Conservative leader Francois Fillon, seen as the front-runner, is now battling to contain a scandal over allegedly unlawful payments to his wife while the Socialists on Sunday picked a hard-left candidate, possibly helping popular far-right leader Marine Le Pen.

Italian debt yields climbed to 1 1/2-year highs partly as early elections could be called following a ruling from the country’s constitutional court last week.

Italian assets have also been hit by worries over its banking sector after UniCredit, the country’s biggest bank, revealed on Monday it expects to book a net loss of around 11.8 billion euros ($12.6 billion) for 2016 and fall short of European Central Bank capital requirements.

By contrast, the yield on German debt fell on Monday even as data showed inflation in Germany hit a 3 1/2-year high in January.

News that Germany posted a national inflation rate of 1.9% stoked talk of an unwinding of monetary stimulus by the ECB, even though the inflation outcome was below expectations.

Elevated uncertainty about Trump’s policies, including a lack of detail so far on his plans for tax cuts and fiscal spending, offset optimism on the U.S. economy.

Data on Monday showed U.S. consumer spending accelerated in December while inflation showed some signs of picking up last month.

The core PCE price index, the Federal Reserve’s preferred inflation measure, rose 1.7% on a year-on-year basis after a similar gain in November.

“We’ve seen a jump in U.S. economic sentiment after Trump’s victory. But the improvement in hard economic data remains moderate,” said Haruka Kazama, senior economist at Mizuho Research Institute.

“And if Trump takes more steps to limit permits for immigrants, that would surely boost inflation as the U.S. is now near a full employment,” she added.

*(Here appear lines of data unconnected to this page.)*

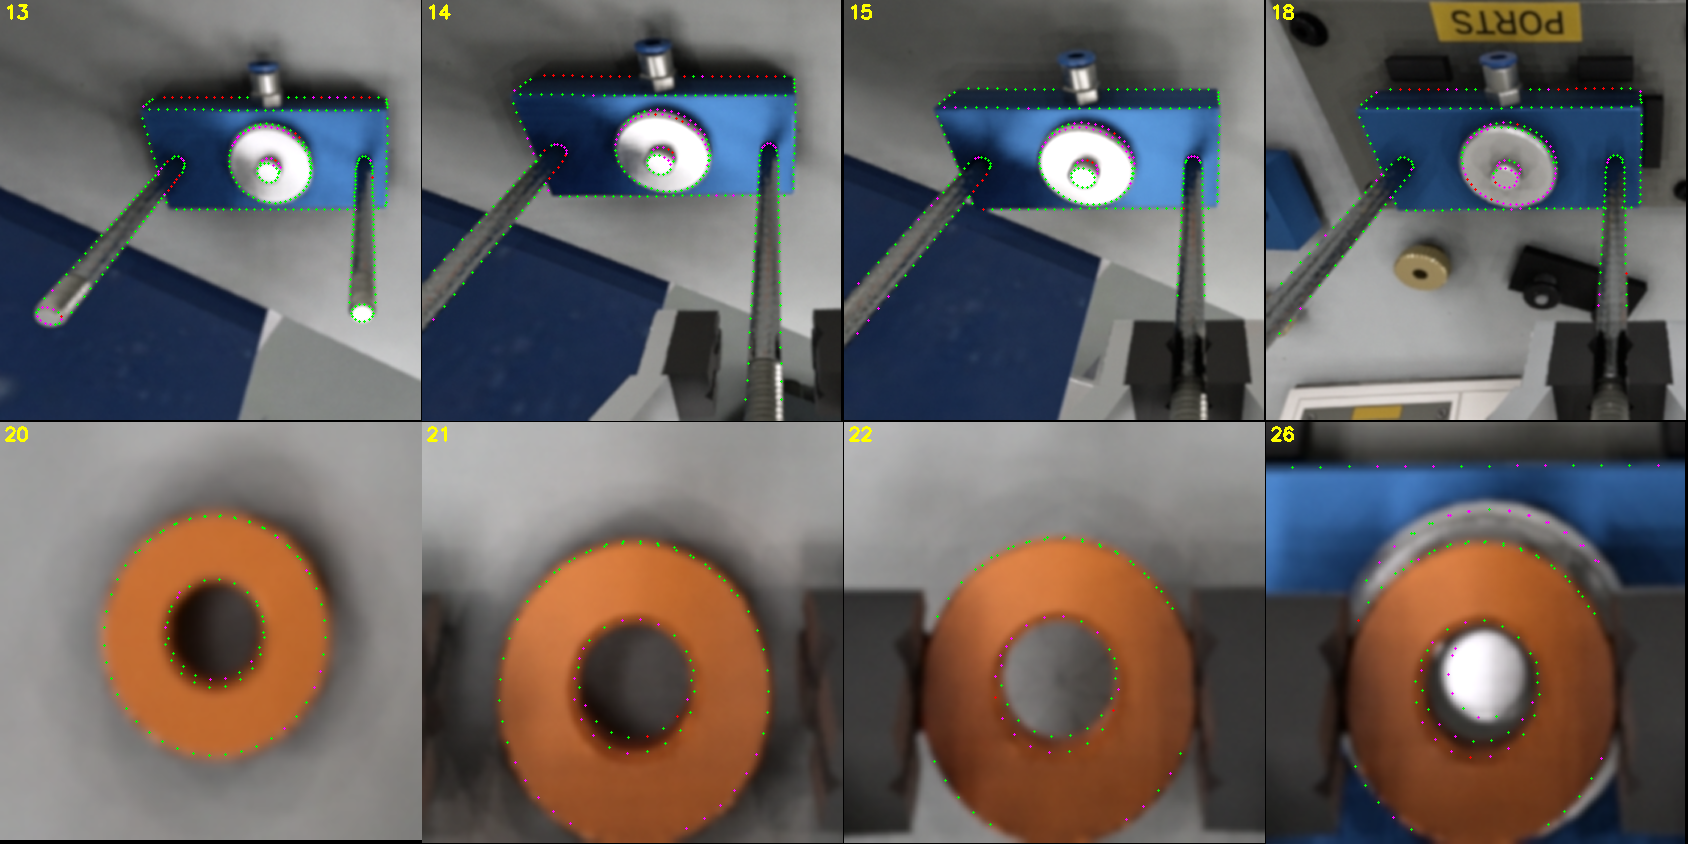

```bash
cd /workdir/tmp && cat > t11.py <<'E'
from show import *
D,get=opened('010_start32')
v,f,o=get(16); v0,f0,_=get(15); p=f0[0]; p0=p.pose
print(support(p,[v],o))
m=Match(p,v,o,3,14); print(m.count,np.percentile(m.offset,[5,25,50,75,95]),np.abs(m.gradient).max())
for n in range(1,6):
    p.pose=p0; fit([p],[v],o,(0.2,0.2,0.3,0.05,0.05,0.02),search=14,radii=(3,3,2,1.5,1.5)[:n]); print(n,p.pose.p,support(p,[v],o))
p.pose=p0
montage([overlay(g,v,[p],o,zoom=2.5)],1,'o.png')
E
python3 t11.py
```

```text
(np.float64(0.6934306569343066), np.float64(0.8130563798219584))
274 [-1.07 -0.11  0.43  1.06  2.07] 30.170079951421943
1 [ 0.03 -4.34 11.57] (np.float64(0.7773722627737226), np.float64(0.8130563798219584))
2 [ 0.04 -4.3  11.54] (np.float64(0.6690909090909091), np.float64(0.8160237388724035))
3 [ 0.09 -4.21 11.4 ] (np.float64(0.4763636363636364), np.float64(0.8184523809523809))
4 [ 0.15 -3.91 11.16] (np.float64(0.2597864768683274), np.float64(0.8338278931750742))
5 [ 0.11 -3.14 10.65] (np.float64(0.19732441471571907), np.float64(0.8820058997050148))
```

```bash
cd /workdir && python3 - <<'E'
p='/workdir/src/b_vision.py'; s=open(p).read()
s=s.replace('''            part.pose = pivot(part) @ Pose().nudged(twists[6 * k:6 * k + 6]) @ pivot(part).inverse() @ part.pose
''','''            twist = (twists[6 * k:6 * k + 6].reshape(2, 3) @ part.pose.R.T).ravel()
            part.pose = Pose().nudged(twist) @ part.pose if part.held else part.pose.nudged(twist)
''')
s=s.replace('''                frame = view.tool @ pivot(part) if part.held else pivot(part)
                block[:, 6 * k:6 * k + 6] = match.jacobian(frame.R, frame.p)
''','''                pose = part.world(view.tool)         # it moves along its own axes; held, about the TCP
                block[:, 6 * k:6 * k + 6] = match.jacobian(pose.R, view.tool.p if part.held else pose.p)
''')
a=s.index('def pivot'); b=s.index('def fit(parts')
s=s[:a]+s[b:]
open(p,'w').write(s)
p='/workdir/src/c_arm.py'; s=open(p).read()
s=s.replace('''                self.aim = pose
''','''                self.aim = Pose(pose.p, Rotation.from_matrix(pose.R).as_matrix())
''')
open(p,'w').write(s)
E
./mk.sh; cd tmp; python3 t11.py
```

The Federal Reserve, which will start its two-day policy meeting on Tuesday, is widely expected to keep interest rates unchanged as it awaits greater clarity on Trump’s economic policies.

Oil prices dipped as rising U.S. drilling activity offset efforts by OPEC and other producers to cut output in a move to prop up the market.

Brent crude futures, the international benchmark for oil prices, were trading at $55.14 per barrel, down 0.2% from Monday’s settlement price.